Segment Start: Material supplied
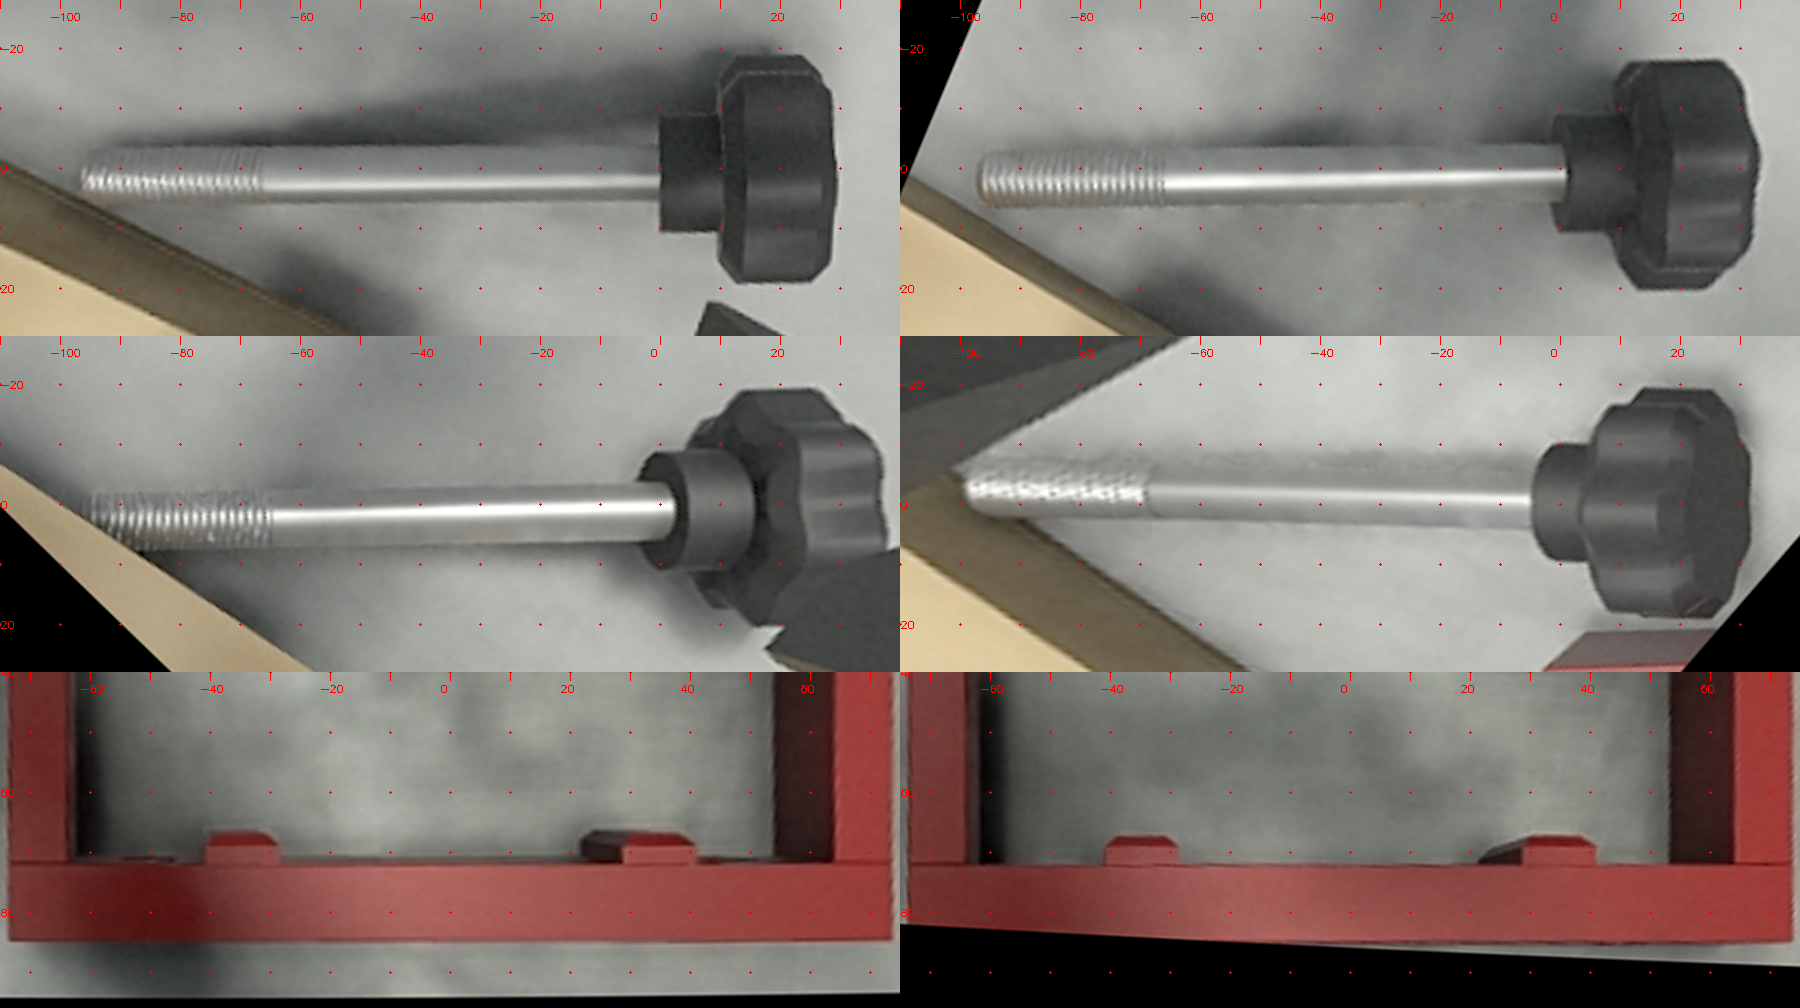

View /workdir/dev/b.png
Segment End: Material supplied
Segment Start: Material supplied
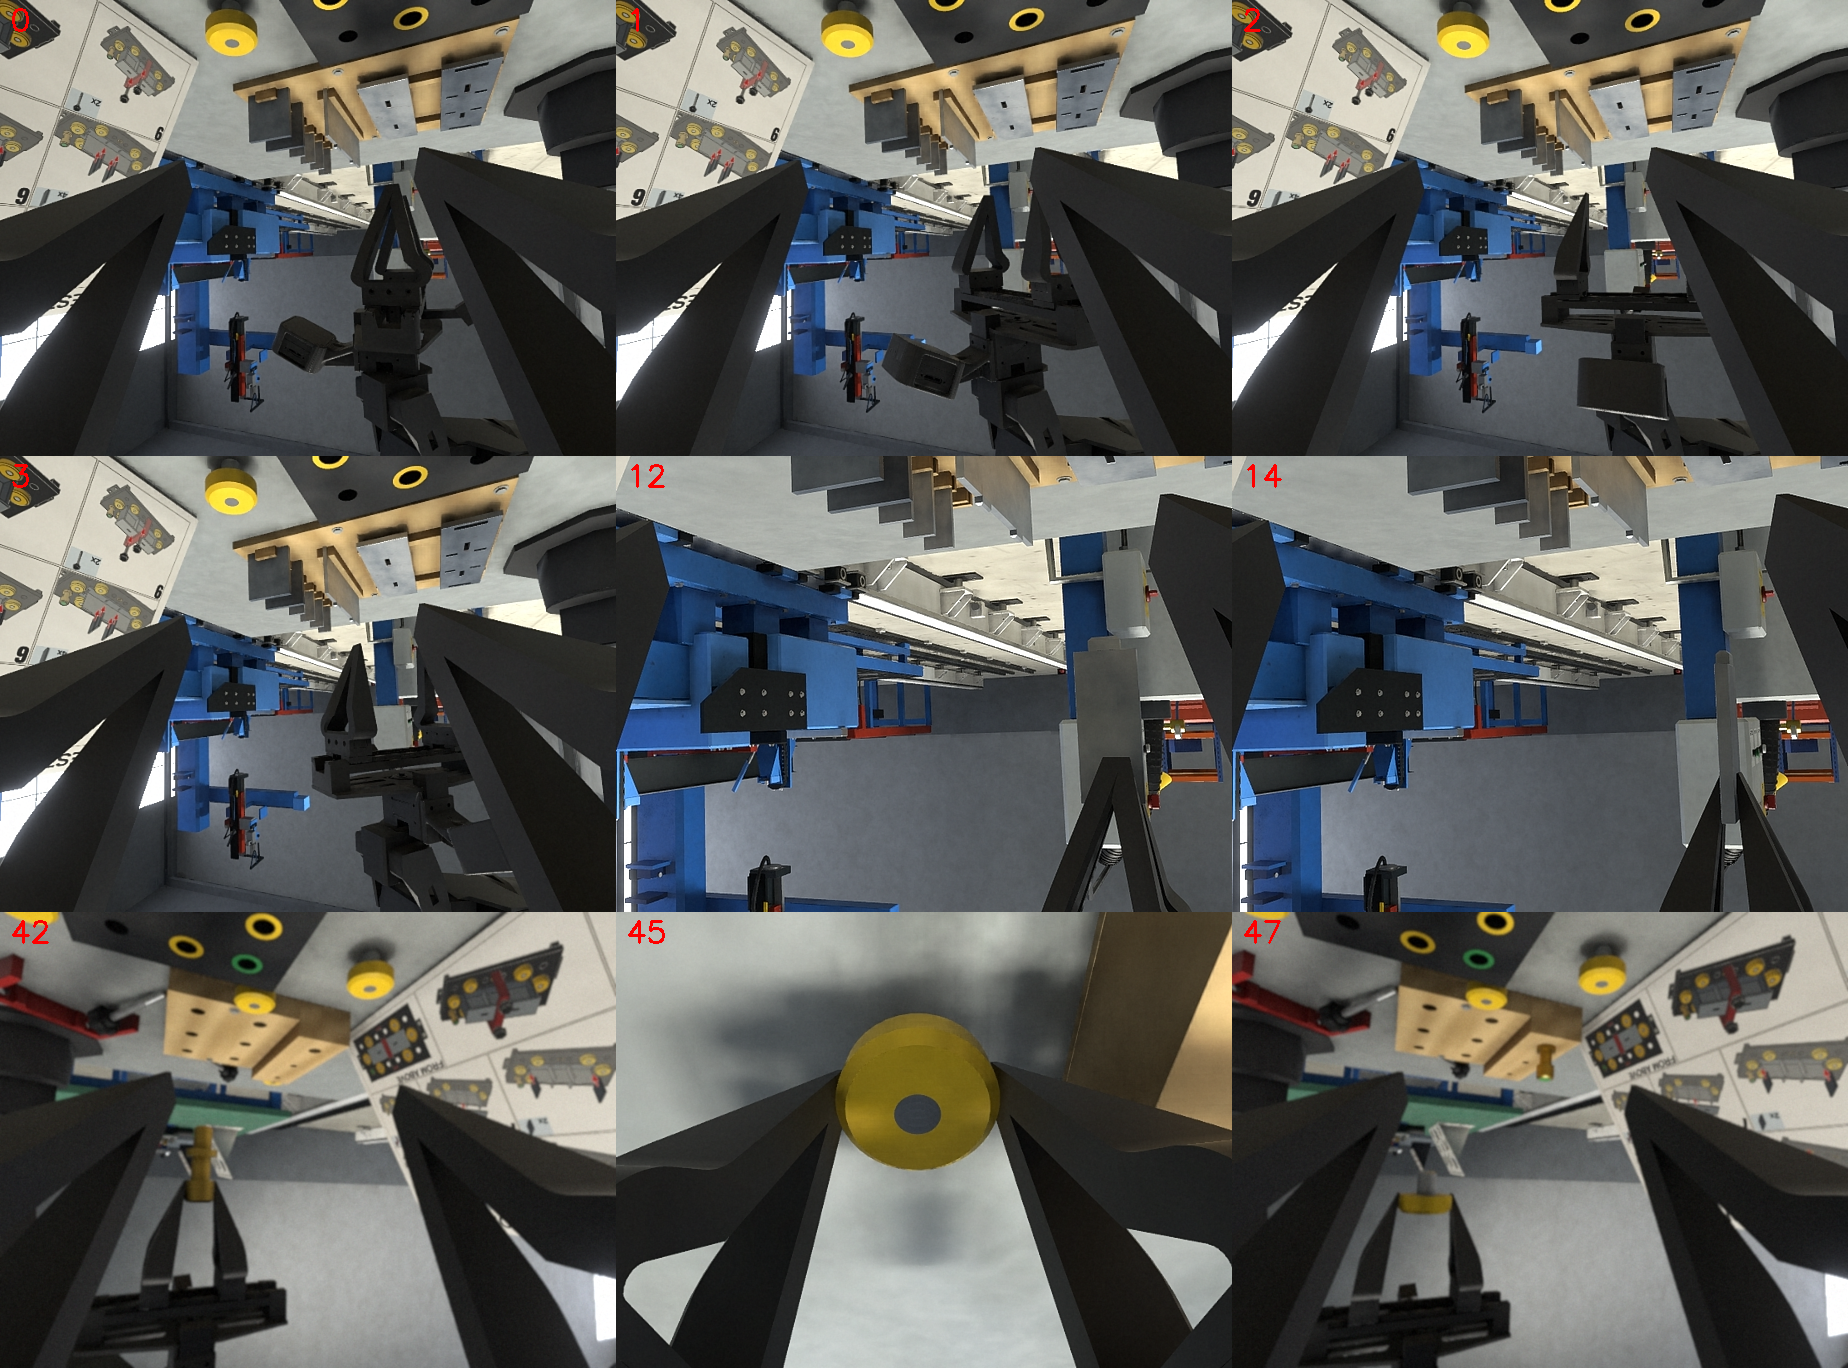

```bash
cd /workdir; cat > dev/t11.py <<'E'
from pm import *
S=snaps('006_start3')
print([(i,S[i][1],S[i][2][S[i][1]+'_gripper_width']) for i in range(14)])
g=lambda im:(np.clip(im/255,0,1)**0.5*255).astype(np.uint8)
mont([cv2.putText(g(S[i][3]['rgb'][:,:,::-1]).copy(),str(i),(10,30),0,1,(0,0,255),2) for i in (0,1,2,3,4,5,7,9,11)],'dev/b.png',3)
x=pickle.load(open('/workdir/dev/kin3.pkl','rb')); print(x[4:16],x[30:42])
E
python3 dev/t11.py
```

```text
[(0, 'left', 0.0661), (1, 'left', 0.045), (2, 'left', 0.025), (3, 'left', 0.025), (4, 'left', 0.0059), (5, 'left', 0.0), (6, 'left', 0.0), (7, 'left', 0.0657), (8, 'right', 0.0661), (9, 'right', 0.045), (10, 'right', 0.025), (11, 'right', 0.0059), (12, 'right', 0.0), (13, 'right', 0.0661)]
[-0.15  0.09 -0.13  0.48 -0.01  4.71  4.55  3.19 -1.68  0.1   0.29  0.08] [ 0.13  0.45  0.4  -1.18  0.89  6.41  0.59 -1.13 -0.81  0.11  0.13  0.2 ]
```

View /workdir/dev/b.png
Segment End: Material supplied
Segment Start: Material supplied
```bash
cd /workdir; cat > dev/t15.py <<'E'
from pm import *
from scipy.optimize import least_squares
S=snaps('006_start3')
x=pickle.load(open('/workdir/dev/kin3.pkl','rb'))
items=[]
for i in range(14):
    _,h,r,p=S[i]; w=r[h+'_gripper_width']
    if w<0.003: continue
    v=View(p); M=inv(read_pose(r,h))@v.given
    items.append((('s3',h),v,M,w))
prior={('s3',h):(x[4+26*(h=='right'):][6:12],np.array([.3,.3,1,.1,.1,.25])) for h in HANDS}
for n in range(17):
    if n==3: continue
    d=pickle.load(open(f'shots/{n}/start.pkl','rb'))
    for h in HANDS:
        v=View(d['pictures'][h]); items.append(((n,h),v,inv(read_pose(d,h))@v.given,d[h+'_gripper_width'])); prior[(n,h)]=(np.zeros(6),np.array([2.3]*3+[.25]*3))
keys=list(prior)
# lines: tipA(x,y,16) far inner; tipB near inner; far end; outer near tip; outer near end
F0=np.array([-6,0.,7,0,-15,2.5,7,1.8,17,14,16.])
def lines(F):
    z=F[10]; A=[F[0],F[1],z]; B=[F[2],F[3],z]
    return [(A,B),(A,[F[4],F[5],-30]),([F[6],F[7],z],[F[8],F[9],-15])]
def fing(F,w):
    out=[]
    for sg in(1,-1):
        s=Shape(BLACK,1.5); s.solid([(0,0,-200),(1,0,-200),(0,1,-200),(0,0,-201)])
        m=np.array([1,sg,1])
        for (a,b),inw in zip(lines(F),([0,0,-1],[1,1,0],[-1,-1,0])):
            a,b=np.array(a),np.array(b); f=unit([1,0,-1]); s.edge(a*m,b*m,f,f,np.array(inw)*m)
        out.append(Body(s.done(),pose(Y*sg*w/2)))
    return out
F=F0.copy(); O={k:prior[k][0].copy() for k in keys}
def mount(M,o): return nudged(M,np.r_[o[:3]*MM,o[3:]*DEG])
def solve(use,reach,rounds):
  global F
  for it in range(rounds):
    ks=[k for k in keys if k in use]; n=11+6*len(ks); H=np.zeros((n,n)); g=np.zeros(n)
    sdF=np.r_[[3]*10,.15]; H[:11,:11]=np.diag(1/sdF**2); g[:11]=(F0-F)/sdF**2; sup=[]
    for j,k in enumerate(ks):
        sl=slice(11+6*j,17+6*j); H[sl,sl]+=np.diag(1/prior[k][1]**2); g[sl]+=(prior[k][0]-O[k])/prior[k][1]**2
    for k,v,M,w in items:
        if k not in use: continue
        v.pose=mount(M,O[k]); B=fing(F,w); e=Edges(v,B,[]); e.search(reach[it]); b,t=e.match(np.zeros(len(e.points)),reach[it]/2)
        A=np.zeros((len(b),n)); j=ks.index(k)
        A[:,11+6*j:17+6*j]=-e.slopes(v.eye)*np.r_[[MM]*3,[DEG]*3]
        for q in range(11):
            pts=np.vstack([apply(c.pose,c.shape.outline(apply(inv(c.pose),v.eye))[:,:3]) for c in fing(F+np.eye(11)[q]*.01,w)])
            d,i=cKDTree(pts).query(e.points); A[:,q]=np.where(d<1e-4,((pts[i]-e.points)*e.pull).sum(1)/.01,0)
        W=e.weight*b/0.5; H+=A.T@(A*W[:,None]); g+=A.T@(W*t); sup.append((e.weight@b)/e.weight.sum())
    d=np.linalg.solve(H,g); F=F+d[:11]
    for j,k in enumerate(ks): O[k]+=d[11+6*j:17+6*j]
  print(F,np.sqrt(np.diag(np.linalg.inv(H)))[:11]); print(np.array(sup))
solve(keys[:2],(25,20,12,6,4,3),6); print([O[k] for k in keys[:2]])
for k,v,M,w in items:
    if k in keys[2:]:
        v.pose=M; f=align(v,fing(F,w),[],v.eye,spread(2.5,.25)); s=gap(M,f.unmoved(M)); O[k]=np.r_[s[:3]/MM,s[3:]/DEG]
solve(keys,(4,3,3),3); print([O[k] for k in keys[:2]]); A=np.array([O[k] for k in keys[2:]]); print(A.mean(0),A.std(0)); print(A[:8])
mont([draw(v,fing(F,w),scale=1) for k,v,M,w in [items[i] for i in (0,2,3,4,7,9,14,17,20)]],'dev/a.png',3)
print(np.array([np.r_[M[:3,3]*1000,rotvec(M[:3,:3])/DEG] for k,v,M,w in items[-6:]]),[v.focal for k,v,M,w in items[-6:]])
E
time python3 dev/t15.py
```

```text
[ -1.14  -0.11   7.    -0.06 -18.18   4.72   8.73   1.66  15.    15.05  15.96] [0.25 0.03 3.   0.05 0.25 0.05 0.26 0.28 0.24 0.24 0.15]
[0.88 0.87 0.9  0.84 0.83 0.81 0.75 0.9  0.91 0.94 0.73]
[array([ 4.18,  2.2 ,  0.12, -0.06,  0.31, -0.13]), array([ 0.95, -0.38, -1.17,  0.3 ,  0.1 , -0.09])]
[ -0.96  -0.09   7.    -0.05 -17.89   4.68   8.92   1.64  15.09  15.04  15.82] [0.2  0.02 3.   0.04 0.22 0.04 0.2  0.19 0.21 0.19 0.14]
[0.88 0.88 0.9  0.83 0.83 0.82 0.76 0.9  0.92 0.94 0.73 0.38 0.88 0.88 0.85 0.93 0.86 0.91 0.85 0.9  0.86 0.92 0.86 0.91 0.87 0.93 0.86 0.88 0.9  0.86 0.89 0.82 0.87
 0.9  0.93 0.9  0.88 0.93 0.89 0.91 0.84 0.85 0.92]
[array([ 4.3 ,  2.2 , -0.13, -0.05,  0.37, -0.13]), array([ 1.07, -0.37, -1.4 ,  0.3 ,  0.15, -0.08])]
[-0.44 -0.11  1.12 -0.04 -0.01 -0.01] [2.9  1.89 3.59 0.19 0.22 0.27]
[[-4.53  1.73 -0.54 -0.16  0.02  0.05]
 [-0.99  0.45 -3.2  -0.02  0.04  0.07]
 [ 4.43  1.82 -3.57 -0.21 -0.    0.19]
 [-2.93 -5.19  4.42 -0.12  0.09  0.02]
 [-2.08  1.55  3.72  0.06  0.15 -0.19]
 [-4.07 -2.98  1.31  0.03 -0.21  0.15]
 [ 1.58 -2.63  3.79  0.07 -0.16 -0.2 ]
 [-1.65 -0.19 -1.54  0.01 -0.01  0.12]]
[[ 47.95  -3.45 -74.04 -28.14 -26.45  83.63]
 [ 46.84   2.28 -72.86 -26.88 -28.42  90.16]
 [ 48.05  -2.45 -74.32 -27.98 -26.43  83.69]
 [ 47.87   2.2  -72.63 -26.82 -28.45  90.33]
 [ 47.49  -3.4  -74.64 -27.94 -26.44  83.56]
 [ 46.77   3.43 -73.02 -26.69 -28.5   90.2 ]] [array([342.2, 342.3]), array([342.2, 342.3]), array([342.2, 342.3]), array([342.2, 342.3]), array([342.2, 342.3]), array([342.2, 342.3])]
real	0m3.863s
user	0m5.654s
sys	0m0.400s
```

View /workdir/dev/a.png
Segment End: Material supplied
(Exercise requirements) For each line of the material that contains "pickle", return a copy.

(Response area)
x=pickle.load(open('/workdir/dev/kin3.pkl','rb')); print(x[4:16],x[30:42])
x=pickle.load(open('/workdir/dev/kin3.pkl','rb'))
    d=pickle.load(open(f'shots/{n}/start.pkl','rb'))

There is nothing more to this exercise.